Help understanding Class Exercise

All, being brief as possible, I’m working on an exercise from C++ Primer Plus Sixth Ed. by Stephen Prata. Chapt 10 Ex 6 for those playing along at home. I wasn’t sure what the exercise was asking. I found someone online who had done the exercises. I thought seeing the program in action, I’d understand the requirement and recreate my own. The program I downloaded works perfectly. My lack of understanding of why is works is my issue. I’m hoping someone here can clear up what I’m not understanding.

MOVE.H

class Move{
private:
double x;
double y;
public:
Move(double a = 0, double b = 0); // sets x, y to a, b

void showmove() const;
Move add(const Move & m) const;
void reset(double a = 0, double b = 0); // resets x,y to a, b
};

MOVE.CPP (there are other class methods that deal with display and reset. I excluded them to conserve space.)
Move::Move(double a, double b)
{ x = a; y = b;}
Move Move::add(const Move & m) const
{
double m_x, m_y;
m_x = this-\>x + m.x;
m_y = this-\>y + m.y;
Move newMove(m_x, m_y);
return newMove;
}

MAIN.CPP (There of other line items for display etc.)
Move move1; //Nothing sent so defaults to (x=0,y=0)per the constructor
Move move2(1.5, 2.5); // constructor set move2 x =1.5 & y=2.5
Move move3(1.5, 2.1); // constructor set move3 x=1.5 & y=2.1
Move move4(move2.add(move3)); // this is where my confusion lies.

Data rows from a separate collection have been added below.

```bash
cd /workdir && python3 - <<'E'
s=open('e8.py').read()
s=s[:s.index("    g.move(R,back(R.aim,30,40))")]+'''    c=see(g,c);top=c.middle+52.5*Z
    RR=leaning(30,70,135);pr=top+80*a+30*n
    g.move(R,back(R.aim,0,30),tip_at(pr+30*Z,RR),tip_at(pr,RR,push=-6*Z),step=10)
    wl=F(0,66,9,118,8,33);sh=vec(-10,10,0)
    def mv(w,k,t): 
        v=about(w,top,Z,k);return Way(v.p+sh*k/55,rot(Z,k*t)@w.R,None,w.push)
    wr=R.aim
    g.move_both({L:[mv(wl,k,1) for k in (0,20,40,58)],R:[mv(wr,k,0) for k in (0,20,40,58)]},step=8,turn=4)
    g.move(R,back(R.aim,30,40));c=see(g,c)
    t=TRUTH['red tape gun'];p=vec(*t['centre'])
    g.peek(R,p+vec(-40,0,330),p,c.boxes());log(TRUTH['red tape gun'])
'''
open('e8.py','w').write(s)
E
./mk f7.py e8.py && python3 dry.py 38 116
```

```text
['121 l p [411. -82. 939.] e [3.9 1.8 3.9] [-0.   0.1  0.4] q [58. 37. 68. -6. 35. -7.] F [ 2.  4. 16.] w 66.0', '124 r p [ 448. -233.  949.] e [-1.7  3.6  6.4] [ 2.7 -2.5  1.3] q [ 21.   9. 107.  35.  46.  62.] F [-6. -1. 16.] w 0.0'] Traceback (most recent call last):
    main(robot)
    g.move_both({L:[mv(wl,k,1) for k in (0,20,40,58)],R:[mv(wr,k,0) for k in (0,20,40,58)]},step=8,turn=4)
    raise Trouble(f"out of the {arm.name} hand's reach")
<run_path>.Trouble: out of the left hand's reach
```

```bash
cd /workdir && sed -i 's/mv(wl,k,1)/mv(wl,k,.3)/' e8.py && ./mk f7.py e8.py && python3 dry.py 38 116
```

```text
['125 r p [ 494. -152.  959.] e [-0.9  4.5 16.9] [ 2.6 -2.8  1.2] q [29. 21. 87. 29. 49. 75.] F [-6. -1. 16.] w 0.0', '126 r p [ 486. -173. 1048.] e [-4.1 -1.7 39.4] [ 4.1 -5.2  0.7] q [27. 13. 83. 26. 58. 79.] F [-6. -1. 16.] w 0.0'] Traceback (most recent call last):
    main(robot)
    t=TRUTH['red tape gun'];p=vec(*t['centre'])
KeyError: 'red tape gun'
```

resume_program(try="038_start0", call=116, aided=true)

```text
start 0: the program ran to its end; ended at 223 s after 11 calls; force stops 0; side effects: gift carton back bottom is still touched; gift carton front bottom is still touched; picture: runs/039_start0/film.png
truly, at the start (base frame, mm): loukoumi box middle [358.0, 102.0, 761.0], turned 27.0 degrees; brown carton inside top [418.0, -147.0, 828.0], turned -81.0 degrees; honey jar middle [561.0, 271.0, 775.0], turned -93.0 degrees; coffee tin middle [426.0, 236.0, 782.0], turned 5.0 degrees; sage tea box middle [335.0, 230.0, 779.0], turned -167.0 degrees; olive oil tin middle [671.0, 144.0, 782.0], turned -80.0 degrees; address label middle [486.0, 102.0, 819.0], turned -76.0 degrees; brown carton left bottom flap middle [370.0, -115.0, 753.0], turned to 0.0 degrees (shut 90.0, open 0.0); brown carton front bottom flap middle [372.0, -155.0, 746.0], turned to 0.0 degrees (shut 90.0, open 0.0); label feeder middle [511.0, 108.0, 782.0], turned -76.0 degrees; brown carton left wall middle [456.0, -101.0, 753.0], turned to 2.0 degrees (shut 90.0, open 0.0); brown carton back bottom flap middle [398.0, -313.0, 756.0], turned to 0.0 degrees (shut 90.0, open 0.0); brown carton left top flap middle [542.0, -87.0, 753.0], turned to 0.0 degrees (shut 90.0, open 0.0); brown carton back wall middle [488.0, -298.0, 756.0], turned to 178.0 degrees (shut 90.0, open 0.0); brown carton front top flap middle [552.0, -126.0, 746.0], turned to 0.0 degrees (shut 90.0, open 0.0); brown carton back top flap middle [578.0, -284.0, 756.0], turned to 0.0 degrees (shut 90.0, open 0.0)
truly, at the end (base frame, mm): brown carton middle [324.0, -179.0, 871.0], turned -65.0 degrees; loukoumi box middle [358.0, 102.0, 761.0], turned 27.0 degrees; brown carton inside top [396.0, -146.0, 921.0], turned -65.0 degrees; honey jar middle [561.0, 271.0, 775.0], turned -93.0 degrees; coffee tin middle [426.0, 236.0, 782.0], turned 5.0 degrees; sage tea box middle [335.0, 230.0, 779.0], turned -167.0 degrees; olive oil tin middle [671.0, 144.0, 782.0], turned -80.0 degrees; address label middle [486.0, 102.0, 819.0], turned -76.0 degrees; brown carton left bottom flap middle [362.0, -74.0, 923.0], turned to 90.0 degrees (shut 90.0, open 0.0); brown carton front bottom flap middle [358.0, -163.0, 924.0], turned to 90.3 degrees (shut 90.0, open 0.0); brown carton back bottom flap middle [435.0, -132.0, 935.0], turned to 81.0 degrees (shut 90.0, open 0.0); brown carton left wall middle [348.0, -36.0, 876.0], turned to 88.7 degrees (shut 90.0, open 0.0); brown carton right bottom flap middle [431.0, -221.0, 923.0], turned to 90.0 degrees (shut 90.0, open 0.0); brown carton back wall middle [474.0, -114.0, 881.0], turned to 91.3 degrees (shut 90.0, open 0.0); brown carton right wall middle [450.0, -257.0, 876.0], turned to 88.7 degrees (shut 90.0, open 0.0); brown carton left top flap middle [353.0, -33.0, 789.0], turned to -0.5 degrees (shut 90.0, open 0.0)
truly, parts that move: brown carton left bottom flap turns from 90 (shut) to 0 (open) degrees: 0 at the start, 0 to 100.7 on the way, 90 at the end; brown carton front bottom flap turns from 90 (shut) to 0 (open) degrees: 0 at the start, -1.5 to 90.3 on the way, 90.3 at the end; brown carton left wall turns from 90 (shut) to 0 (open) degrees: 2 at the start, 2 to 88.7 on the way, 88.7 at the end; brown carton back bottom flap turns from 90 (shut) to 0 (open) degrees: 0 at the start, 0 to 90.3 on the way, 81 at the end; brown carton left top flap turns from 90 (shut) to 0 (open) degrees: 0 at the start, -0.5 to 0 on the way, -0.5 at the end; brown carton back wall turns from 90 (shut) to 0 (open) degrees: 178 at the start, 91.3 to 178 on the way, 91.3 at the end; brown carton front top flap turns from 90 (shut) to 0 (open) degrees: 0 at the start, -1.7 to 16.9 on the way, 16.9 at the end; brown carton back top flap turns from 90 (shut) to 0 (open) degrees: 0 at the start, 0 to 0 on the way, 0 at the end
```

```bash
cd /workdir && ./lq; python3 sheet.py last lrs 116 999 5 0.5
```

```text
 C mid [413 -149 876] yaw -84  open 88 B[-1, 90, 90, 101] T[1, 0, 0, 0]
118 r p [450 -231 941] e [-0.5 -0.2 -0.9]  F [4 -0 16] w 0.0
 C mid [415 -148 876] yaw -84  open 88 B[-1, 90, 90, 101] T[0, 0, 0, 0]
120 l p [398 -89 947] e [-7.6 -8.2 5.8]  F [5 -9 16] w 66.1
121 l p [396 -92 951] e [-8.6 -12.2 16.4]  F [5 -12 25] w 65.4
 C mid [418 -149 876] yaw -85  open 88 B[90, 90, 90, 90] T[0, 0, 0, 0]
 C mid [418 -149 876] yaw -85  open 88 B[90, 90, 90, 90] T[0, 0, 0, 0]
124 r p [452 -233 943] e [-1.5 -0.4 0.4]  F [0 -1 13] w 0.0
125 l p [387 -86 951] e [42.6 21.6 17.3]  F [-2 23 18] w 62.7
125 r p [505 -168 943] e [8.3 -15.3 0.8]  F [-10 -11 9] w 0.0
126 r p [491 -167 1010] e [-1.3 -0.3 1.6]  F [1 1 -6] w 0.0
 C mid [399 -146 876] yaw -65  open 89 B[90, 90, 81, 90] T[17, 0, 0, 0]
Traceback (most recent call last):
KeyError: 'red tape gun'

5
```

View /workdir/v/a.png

When creating move4, I expected the constructor to look for nothing being sent or a combination of 2 doubles. Move2::add returns a reference or address of a newly created Move class called newMove. How does the constructor of move4 know to extract the x and y from newMove of class move2. The program works as expected. Move4 X=3 and Y=4.6. I’m obviously missing something. One of the downsides to learning without a teacher / tutor. Thanks.
Please edit your post and add [code] and [/code] tags around your code to format it/add syntax highlighting.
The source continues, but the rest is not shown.